DISSERTATION RESEARCH: Will Ecosystem Recovery From Acid Precipitation Jeopardize Soil Carbon Storage?

论文研究：酸沉淀中的生态系统恢复是否会危及土壤碳储存？

• 批准号: 1701920
• 负责人: Emily Bernhardt
• 金额: $ 2.05万
• 依托单位: Duke University
• 依托单位国家: 美国
• 项目类别: Standard Grant
• 财政年份: 2017
• 资助国家: 美国
• 起止时间: 2017-06-01 至 2019-05-31
• 项目状态: 已结题
• 来源: https://www.nsf.gov/awardsearch/showAward?AWD_ID=1701920&HistoricalAwards=false
• 关键词: DISSERTATION; RESEARCH; Will; Ecosystem; Recovery

While acid rain has significantly decreased across the United States over the past thirty years, many forested ecosystems are only beginning to recover, with full recovery expected to take decades to centuries. Recent evidence suggests that, while forests will grow better as they recover from acid rain, the soil in forests may also lose a substantial amount of the carbon and nutrients. In this Doctoral Dissertation Improvement Grant (DDIG) project, the student is working to understand the mechanisms by which forest recovery from acid rain may increase the vulnerability of soil organic matter that contains soil carbon and nutrients. The investigators are particularly interested in understanding how rising soil acidity and calcium content may alter the solubility and lability (decomposability) of soil carbon. The project will test this by studying the physical, chemical and microbiological properties of soils in response to changing acidity. This research is necessary to predict future trends of forest growth and carbon storage throughout the Northeastern United States. To facilitate and inform evidence-based management decisions, this research will be incorporated into a web-based application that is geared toward letting the general public explore and understand long-term ecological data. To examine the mechanisms by which ecosystem recovery from acid rain may alter soil organic matter (SOM) dynamics, the researchers will perform a long-term greenhouse mesocosm experiment. Soils will be collected from Hubbard Brook Experimental Forest, a Northeastern hardwood forest that is impacted by acid rain. The team will reconstruct soil mesocosms by horizon, both with and without sugar maple seedlings, a co-dominant species in the forest where the soils were obtained. Soils will be experimentally amended to increase soil pH and Ca in a fully factorial design. The student will measure SOM solubility and microbial respiration of SOM to determine the responses of SOM pools to these treatments. In addition, researchers will measure proximate mechanisms of SOM dynamics (Aluminum-SOM complexation, soil exoenzyme activity, bacterial:fungal microbial biomass ratios, etc.) that may drive changes to SOM solubility and microbial respiration. These measurements will be compared between planted and unplanted mesocosm to identify possible plant-mediated effects on SOM dynamics.

虽然过去三十年来美国各地的酸雨显着减少，但许多森林生态系统才刚刚开始恢复，预计完全恢复需要几十年到几个世纪的时间。
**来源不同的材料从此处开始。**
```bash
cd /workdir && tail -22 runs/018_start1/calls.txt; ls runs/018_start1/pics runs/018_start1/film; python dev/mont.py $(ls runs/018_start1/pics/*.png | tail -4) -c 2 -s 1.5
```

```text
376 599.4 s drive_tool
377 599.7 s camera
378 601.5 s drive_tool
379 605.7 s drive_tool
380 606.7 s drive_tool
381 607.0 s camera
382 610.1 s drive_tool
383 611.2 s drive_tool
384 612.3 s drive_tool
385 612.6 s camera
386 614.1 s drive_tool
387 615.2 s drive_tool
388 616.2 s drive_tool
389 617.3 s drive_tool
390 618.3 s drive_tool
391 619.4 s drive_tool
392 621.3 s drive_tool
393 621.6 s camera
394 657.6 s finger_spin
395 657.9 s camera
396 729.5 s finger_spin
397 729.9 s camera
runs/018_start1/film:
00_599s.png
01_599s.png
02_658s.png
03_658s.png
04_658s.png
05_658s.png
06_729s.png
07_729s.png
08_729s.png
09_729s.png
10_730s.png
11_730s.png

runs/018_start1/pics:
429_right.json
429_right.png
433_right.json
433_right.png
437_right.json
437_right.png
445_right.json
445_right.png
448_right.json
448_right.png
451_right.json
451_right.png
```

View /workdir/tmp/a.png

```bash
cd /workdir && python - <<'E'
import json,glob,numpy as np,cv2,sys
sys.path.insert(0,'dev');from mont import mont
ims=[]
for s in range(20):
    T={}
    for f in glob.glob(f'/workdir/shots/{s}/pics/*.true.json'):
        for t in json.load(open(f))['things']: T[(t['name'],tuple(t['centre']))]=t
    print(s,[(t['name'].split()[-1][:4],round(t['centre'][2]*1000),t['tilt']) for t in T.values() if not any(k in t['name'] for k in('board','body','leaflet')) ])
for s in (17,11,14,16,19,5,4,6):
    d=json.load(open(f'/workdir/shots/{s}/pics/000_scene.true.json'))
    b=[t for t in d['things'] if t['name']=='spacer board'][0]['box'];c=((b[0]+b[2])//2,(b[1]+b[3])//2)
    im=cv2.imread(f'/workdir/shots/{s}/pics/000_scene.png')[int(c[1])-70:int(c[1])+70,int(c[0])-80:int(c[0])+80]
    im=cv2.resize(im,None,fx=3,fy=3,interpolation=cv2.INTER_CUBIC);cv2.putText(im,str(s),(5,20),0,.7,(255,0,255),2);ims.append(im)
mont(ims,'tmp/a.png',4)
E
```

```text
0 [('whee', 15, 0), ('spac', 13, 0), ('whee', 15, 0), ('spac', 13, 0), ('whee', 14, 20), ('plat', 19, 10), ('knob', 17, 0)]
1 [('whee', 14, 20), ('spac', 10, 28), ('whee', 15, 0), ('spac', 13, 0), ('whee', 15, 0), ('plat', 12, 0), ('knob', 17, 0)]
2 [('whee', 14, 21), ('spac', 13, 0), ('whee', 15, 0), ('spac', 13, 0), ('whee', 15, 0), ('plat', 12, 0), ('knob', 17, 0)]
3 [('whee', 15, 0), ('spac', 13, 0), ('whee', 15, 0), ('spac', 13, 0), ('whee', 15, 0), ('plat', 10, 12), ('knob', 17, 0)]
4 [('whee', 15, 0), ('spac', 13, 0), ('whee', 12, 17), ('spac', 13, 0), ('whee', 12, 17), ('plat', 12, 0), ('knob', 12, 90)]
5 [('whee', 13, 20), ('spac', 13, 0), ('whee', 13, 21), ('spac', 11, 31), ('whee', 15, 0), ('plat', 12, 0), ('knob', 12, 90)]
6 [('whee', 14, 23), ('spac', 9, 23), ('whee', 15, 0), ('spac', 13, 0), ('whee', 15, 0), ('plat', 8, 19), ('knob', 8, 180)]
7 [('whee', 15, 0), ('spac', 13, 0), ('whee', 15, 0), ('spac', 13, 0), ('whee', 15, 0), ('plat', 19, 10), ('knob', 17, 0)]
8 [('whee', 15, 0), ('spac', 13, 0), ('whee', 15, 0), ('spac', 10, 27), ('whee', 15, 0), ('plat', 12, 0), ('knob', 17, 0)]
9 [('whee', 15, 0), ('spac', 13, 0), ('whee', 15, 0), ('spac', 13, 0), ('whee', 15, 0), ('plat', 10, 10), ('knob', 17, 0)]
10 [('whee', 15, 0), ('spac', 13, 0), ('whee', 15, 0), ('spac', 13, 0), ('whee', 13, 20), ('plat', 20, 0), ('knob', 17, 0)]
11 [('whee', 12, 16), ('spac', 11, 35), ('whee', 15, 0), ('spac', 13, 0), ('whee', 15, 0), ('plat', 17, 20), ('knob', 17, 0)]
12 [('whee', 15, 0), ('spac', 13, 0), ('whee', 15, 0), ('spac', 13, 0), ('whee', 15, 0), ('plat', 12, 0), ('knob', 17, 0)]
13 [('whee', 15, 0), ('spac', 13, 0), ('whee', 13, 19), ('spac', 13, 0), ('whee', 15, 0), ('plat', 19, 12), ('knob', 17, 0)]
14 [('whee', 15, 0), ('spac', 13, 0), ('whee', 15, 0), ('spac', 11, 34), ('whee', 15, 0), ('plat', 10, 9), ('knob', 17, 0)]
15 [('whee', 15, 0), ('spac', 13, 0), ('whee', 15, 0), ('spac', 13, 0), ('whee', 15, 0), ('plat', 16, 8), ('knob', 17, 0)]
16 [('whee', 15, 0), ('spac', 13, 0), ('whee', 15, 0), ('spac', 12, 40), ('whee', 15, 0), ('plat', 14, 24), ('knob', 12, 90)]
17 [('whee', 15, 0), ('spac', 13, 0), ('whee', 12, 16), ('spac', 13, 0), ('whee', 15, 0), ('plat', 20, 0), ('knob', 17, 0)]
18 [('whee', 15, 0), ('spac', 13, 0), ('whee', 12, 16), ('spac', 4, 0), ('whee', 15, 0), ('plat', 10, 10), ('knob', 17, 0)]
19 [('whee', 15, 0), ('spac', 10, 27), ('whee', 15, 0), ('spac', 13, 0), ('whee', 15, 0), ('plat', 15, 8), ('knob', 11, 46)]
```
最近的证据表明，虽然森林从酸雨中恢复后会生长得更好，但森林中的土壤也可能会损失大量的碳和养分。 在这个博士论文改进资助（DDIG）项目中，学生正在努力了解酸雨森林恢复可能增加含有土壤碳和养分的土壤有机质的脆弱性的机制。研究人员特别感兴趣的是了解土壤酸度和钙含量的上升如何改变土壤碳的溶解度和不稳定性（可分解性）。 该项目将通过研究土壤对酸度变化的物理、化学和微生物特性来测试这一点。 这项研究对于预测整个美国东北部森林生长和碳储存的未来趋势是必要的。为了促进和告知基于证据的管理决策，这项研究将被纳入一个基于网络的应用程序，旨在让公众探索和理解长期生态数据。为了研究酸雨生态系统恢复可能改变土壤有机质（SOM）动态的机制，研究人员将进行长期温室中生态实验。土壤将从哈伯德布鲁克实验森林收集，这是一个受酸雨影响的东北阔叶林。该团队将按地平线重建土壤中生态系统，包括有或没有糖枫树苗，糖枫树苗是获得土壤的森林中的共同优势物种。将通过全因子设计对土壤进行实验性修改，以提高土壤 pH 值和钙含量。学生将测量 SOM 溶解度和 SOM 微生物呼吸，以确定 SOM 库对这些处理的反应。此外，研究人员还将测量 SOM 动力学的近似机制（铝-SOM 络合、土壤外酶活性、细菌：真菌微生物生物量比率等），这些机制可能会驱动 SOM 溶解度和微生物呼吸的变化。这些测量结果将在种植和未种植的中生态系统之间进行比较，以确定植物介导的对 SOM 动态可能的影响。